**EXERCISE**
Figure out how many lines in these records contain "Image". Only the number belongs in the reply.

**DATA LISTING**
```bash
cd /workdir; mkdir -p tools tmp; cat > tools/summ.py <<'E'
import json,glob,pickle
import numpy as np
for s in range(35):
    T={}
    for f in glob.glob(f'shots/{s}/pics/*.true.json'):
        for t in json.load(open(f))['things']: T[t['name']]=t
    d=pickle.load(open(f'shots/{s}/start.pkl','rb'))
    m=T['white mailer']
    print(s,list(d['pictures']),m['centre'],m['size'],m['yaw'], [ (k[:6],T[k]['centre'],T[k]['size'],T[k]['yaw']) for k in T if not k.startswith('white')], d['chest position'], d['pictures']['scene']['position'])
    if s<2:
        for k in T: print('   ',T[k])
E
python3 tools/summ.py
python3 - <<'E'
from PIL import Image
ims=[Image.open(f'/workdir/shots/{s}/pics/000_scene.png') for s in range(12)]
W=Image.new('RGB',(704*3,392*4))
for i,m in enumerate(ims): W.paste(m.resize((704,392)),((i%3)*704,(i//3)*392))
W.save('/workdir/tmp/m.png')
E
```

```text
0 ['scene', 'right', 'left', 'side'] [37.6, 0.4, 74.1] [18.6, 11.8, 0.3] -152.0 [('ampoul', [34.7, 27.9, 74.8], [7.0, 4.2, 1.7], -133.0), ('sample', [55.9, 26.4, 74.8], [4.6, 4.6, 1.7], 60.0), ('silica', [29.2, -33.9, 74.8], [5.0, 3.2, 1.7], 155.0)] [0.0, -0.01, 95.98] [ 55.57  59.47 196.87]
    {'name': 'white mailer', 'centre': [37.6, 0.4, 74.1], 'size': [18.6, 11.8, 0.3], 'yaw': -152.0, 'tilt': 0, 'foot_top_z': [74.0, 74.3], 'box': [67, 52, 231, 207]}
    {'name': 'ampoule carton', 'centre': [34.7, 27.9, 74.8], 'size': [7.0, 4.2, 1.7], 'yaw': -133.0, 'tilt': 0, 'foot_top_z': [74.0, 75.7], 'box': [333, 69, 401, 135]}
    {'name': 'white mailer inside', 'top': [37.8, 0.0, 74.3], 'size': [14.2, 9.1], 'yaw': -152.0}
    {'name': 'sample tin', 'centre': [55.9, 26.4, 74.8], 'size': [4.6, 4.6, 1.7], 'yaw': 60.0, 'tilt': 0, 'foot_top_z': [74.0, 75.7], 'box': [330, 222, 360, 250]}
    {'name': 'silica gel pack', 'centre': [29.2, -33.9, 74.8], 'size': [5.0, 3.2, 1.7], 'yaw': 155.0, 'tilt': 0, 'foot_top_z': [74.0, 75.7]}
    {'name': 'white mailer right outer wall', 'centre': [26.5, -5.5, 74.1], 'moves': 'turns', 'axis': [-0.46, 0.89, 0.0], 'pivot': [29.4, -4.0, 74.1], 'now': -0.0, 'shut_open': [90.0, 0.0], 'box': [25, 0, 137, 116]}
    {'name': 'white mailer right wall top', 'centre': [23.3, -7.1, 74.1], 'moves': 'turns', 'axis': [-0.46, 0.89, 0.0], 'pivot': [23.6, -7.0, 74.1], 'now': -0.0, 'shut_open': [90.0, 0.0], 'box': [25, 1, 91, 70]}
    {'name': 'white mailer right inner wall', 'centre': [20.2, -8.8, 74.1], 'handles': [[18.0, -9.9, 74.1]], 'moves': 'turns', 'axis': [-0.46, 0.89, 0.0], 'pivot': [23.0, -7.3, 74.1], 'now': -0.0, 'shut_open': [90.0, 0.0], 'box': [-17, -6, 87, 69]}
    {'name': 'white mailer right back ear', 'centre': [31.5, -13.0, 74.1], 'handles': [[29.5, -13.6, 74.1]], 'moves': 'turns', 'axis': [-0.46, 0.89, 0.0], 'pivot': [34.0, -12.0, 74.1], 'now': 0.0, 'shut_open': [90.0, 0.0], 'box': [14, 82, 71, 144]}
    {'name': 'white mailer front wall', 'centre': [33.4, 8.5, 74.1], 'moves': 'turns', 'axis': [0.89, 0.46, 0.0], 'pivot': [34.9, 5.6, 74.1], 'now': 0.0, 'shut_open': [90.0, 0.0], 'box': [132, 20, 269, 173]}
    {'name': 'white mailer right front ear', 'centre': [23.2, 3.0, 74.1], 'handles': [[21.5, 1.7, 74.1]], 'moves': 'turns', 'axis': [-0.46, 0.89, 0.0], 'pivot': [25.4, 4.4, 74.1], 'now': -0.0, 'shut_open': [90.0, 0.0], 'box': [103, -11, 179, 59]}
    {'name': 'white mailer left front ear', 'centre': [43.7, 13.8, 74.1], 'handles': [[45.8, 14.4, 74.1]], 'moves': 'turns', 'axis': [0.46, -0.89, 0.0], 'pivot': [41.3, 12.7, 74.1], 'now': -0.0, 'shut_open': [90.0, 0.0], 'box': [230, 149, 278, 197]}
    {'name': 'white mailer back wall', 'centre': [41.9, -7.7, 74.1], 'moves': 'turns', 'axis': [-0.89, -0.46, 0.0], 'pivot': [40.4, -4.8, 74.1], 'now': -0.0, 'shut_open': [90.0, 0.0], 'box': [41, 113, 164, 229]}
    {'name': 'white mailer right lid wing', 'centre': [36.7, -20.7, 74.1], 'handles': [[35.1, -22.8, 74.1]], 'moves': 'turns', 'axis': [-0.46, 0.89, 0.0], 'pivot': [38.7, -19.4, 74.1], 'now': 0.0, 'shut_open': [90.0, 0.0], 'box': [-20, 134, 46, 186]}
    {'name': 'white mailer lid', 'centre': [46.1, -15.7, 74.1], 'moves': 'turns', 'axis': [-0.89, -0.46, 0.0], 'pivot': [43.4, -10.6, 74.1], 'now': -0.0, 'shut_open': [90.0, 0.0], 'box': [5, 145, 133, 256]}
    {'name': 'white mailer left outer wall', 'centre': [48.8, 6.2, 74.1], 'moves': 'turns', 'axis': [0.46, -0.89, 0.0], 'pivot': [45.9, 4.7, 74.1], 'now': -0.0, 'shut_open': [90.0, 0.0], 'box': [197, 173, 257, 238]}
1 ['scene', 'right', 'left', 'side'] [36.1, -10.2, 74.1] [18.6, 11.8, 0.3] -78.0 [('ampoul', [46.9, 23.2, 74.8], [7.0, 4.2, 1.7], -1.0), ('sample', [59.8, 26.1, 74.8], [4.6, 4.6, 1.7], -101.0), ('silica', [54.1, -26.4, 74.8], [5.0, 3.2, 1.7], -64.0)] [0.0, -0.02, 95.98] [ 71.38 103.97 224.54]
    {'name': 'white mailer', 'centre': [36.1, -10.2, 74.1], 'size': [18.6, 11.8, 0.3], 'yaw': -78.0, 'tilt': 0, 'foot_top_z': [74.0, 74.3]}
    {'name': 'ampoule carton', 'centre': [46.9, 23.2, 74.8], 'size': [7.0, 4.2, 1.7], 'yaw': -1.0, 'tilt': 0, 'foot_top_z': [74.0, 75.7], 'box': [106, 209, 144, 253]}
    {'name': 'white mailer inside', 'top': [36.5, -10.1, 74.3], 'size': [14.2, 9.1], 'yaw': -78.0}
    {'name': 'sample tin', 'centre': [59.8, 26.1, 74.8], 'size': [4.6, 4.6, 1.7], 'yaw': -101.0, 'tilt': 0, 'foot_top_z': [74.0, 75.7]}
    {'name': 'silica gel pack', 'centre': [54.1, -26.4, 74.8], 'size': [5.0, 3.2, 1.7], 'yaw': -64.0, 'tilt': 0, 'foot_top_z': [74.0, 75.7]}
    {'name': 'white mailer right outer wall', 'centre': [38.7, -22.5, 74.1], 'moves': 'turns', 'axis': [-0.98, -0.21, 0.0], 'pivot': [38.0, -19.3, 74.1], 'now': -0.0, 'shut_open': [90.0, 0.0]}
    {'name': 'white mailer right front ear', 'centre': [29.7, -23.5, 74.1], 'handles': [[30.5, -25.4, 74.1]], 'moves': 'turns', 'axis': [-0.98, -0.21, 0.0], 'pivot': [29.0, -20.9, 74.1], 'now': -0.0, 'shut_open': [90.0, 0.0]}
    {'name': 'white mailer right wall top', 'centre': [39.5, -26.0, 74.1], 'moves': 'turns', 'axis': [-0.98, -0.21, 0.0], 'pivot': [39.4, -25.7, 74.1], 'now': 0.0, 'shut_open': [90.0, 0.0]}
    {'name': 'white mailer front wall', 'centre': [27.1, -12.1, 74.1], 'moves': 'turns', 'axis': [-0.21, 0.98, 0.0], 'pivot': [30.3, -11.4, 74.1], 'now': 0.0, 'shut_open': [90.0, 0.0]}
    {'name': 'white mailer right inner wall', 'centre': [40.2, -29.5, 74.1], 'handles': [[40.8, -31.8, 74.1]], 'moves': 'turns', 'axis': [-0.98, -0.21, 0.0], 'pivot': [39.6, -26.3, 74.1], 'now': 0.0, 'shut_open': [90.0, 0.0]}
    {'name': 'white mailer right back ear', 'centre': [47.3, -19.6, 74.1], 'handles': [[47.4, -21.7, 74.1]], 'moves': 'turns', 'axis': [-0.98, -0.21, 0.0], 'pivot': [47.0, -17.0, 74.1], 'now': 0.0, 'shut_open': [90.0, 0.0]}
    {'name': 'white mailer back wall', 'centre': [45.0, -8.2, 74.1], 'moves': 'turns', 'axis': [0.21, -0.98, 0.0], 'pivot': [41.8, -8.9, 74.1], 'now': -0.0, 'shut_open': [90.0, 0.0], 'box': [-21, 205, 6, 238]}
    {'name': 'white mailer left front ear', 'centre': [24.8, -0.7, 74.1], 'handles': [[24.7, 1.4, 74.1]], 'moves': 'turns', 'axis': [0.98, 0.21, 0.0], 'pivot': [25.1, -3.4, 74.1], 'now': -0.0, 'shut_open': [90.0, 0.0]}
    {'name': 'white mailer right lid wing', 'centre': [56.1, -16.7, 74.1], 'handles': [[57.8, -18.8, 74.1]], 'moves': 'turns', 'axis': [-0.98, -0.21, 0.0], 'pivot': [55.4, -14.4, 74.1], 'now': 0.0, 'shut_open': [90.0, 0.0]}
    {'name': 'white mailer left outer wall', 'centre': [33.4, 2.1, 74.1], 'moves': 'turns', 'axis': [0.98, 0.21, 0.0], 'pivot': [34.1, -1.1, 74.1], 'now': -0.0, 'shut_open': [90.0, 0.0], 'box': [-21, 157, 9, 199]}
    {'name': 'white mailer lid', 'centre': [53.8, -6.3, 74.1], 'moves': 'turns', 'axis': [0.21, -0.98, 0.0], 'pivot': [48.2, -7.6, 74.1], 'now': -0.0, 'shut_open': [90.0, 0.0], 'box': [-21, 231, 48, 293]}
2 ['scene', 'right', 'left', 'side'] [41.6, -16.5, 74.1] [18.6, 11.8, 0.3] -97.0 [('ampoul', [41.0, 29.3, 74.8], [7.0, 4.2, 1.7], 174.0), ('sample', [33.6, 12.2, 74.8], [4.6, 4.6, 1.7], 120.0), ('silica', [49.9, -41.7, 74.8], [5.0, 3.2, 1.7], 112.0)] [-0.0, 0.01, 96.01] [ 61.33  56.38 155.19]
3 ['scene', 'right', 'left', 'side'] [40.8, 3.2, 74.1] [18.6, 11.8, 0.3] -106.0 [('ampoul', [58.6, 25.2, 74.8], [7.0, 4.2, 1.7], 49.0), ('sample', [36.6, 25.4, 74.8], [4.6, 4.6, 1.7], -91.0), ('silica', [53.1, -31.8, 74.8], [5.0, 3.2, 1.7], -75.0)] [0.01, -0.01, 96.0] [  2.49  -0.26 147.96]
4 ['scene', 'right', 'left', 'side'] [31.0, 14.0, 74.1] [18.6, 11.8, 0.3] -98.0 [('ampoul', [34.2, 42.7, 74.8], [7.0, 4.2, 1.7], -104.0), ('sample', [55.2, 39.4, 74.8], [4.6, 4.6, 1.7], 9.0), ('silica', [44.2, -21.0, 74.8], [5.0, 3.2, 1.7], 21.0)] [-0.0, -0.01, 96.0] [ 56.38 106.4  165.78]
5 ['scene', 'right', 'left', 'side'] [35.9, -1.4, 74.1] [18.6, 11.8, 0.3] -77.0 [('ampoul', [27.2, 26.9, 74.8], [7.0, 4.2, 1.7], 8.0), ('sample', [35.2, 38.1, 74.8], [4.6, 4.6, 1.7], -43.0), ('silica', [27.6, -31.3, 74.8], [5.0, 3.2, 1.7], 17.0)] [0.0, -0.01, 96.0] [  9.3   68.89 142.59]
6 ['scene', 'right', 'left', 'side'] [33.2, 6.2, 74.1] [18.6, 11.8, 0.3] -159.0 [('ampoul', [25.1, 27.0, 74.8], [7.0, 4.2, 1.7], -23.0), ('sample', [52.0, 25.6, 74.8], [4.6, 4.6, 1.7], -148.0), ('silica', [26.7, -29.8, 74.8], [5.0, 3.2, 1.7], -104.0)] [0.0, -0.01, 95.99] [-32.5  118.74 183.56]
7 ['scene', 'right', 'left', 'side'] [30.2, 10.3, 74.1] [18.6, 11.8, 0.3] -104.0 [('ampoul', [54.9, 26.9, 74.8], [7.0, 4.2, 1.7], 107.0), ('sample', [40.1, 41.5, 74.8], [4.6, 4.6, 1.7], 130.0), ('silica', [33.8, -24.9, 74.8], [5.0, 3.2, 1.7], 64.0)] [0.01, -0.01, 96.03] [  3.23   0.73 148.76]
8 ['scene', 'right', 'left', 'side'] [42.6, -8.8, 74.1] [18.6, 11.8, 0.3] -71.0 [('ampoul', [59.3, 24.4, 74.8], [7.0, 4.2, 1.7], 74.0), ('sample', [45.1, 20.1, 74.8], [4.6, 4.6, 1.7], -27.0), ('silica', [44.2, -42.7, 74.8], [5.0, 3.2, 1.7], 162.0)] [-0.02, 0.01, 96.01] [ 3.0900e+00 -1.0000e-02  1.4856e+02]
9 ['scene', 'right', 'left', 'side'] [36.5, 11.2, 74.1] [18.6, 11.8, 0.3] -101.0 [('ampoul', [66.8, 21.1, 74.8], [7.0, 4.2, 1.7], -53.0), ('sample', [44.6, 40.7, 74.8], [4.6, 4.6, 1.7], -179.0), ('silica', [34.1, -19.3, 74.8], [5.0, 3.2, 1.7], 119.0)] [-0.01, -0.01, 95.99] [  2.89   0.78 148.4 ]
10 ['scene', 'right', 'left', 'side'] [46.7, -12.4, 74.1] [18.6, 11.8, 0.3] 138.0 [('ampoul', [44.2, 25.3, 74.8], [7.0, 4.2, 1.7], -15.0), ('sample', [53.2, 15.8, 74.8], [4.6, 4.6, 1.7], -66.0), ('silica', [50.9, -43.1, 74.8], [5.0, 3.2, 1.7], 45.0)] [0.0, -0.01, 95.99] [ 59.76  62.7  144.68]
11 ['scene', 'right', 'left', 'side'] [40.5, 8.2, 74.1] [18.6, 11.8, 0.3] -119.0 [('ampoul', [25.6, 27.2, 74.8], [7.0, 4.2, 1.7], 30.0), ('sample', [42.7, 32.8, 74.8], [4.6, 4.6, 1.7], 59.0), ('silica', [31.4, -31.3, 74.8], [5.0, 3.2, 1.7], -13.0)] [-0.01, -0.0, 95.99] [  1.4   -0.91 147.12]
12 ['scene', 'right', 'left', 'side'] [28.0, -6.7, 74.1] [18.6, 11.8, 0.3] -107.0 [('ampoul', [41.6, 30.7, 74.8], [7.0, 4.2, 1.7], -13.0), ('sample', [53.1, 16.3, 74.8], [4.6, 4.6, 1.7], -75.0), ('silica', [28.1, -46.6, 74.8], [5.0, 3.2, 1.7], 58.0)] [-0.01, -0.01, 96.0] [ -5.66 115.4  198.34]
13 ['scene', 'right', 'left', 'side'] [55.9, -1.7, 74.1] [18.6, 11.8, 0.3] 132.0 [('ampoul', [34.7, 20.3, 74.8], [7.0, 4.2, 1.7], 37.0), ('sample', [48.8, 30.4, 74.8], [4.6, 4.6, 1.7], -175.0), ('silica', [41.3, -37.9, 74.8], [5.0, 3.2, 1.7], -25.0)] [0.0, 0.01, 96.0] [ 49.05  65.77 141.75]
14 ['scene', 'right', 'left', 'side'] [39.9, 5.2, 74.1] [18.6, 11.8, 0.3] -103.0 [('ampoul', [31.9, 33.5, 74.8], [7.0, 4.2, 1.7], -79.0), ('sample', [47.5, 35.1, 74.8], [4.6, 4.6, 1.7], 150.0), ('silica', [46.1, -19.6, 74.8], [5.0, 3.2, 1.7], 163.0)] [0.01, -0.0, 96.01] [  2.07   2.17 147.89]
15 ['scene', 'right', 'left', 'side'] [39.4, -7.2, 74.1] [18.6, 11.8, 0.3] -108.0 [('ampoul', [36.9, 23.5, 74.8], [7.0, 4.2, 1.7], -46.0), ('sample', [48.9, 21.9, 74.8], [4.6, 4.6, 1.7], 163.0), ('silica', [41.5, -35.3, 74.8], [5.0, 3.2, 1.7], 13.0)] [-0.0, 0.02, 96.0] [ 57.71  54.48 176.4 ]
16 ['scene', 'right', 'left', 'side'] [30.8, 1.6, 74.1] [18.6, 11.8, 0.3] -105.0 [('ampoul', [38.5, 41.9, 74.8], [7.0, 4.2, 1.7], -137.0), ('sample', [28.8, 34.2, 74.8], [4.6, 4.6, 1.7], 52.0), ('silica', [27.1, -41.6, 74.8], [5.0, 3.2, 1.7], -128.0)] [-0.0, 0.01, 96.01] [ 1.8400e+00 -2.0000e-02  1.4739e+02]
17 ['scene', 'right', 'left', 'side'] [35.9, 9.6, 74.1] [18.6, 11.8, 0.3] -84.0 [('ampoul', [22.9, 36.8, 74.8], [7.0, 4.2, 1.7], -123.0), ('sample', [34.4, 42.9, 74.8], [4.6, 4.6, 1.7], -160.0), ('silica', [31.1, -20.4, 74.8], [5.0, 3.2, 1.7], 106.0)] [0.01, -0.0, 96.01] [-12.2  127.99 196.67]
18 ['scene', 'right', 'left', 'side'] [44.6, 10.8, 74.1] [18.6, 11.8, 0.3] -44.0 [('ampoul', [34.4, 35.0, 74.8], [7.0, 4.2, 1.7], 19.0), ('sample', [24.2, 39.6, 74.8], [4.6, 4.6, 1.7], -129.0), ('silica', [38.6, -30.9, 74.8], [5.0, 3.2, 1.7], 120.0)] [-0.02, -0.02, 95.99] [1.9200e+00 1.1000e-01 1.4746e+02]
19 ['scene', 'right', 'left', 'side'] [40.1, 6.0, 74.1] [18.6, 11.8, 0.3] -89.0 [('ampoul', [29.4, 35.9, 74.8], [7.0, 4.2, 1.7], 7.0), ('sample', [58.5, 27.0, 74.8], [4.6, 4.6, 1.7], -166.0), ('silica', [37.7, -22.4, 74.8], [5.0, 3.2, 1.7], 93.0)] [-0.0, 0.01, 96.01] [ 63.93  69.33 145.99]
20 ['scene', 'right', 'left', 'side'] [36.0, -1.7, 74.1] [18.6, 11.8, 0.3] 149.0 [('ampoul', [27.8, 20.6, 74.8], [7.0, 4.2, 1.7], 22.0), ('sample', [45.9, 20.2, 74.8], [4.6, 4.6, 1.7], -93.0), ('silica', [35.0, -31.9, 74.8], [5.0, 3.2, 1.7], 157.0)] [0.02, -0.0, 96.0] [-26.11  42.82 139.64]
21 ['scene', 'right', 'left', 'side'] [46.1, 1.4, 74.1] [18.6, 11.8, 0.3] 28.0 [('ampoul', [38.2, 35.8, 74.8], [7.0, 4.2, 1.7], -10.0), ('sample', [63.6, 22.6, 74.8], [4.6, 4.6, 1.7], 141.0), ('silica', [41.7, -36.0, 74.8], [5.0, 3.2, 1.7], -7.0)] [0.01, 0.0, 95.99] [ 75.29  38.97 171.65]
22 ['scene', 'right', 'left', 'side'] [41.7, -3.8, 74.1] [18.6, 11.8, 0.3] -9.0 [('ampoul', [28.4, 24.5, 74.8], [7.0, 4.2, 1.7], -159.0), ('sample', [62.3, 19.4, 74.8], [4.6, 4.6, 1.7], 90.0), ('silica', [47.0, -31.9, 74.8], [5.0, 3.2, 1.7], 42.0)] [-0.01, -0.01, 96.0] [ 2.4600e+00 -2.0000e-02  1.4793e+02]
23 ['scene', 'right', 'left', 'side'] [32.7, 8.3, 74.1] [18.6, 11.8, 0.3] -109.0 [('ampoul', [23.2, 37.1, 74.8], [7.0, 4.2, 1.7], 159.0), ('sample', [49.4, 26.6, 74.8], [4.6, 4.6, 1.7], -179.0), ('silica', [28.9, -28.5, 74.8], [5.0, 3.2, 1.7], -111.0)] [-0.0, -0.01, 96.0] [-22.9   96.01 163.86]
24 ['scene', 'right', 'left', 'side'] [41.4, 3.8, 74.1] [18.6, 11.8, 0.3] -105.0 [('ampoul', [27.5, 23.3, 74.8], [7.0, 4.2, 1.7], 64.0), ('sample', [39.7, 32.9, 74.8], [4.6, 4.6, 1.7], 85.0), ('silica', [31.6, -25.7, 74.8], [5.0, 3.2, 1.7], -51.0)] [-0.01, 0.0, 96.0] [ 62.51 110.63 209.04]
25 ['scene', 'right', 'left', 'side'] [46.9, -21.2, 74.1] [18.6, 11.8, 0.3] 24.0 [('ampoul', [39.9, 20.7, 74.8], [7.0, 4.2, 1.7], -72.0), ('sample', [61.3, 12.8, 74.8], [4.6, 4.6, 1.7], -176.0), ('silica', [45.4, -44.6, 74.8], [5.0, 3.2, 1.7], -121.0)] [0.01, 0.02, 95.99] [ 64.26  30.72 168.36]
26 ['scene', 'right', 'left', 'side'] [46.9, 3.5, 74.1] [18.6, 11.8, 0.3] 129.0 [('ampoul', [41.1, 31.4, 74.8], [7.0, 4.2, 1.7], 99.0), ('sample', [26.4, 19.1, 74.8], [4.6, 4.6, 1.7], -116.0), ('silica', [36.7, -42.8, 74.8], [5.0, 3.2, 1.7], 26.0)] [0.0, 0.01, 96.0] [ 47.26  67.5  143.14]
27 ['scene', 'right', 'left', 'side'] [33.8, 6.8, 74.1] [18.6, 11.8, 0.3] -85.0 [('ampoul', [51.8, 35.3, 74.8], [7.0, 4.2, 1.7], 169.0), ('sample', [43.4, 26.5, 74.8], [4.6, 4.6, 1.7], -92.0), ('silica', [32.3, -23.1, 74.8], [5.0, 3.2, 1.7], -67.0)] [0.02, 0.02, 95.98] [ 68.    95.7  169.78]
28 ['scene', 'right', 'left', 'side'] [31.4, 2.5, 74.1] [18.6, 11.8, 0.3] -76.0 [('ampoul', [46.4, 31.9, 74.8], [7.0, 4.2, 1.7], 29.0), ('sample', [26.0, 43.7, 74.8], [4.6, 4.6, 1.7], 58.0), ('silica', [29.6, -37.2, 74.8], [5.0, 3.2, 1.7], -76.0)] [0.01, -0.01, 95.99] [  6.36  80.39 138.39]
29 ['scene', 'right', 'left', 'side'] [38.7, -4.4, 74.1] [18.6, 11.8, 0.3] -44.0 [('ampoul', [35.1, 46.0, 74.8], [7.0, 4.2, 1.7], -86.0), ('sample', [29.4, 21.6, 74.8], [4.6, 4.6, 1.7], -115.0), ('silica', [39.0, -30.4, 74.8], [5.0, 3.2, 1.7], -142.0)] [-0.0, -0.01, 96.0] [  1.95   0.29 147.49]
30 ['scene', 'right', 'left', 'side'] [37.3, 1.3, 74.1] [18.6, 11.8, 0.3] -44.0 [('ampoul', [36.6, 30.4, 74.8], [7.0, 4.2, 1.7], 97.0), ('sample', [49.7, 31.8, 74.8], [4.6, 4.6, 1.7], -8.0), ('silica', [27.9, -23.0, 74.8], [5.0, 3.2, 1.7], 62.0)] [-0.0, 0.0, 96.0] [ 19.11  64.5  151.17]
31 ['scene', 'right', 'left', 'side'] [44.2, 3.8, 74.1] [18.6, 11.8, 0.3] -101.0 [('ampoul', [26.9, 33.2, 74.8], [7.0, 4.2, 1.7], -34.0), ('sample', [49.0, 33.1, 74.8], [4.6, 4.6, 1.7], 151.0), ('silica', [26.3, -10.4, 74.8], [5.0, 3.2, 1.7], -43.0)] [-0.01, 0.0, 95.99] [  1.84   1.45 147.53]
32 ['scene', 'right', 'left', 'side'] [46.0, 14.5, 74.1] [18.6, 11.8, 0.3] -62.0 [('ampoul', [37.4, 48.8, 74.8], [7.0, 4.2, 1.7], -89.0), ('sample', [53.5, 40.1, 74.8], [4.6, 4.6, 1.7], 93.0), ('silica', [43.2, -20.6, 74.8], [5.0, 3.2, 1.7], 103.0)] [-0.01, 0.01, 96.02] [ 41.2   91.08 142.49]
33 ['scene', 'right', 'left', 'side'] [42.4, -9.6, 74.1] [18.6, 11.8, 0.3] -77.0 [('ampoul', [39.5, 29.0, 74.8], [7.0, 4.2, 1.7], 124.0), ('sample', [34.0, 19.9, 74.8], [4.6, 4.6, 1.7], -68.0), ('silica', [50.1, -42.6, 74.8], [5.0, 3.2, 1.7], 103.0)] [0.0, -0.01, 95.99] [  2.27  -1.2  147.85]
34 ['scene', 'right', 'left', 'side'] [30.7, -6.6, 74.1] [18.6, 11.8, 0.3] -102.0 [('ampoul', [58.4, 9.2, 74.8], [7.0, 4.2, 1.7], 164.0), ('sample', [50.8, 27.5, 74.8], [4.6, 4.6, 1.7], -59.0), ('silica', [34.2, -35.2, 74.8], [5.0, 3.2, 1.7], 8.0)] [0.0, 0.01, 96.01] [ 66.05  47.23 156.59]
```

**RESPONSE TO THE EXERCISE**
3